In recent years, deep learning methods such as convolutional neural networks, long short-term memory networks, and transformer-based models have been successfully applied to seismic signal classification, fault detection, and event localization73,74,75. These models are capable of learning complex spatial-temporal patterns from raw data, often achieving high performance in large-scale applications. However, deep learning models typically require large labeled datasets, high computational resources, and may lack interpretability, which poses challenges in underground mining environments where real-time decision-making and limited data are common constraints. In contrast, our bKSHHO-KELM model offers the advantage of achieving high prediction performance using fewer features and lower computational cost, making it more suitable for practical deployment in resource-constrained settings. In future work, it may be beneficial to explore hybrid approaches that combine the interpretability and efficiency of bKSHHO-KELM with the powerful feature extraction capabilities of deep learning models.

The proposed bKSHHO-KELM model demonstrates strong potential for microseismic and blasting event classification using compact and efficient feature subsets. This makes it well-suited for deployment in underground mines where computational resources are limited, and timely decision-making is crucial.
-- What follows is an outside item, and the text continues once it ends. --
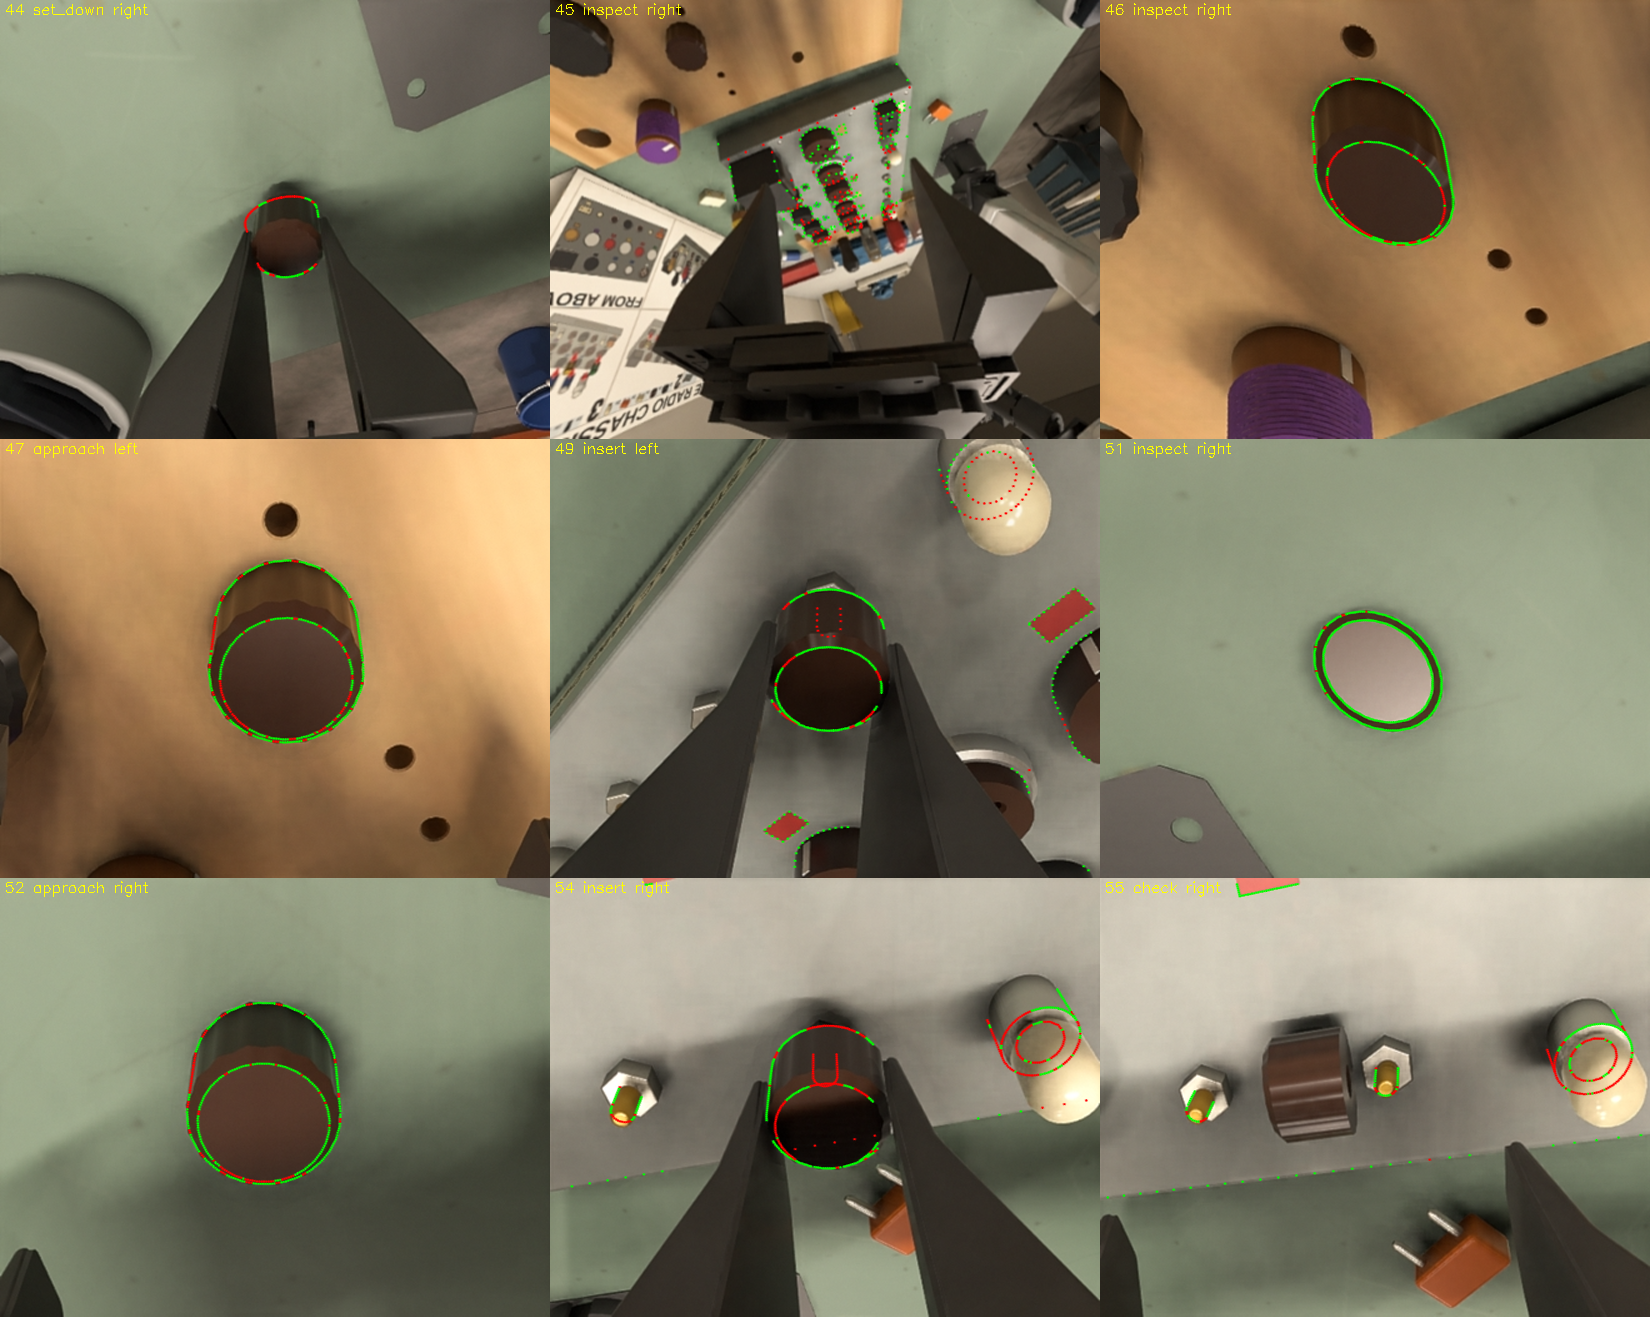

However, to fully validate the generalizability of the model, further testing is needed across multiple mining sites, geological conditions, and varying noise environments. Future studies could also apply this methodology to other geophysical applications, such as earthquake early warning, structural health monitoring, or landslide detection, where reliable event classification is critical. Additionally, incorporating online learning, adaptive signal separation, and anomaly detection into the current framework could further enhance the system’s robustness and broaden its application scope.

Conclusion and future works

This study introduces a microseismic blasting prediction model that integrates an HHO variant with KELM. Firstly, a kernel search strategy is employed to strengthen the search efficiency of the original HHO, effectively avoiding local optima and enhancing the algorithm’s convergence accuracy. CEC 2022 benchmark function is used to evaluate the performance of KSHHO comparing with 10 SOTA algorithms. The experimental results show that the optimization performance of the proposed KSHHO is better than the comparison algorithm. Subsequently, the bKSHHO-KELM prediction model is proposed. Experimental comparisons are carried out with classical classifiers on microseismic blasting data. The experimental results show that the proposed bKSHHO-KELM performs well, with accuracy, recall, precision, and F1 of 95.625%, 93.964%, 92.632%, and 0.931 respectively.

There are several potential directions for future research regarding our proposed method. First, from the optimization experimental results, it can be found that KSHHO lacks the ability to find the best in unimodal and composition functions. Therefore, in the future, we can consider adopting more effective strategies to improve the optimization ability of the algorithm in these two types of test functions. Secondly, the quality of the optimal solution produced by the algorithm is affected by the randomness of the initial solution generation. To solve this, a novel initialization strategy could be developed in the future to improve the quality of the optimal solutions. Finally, we can apply the proposed model to other optimization application fields to further verify and expand the application scope of the proposed model.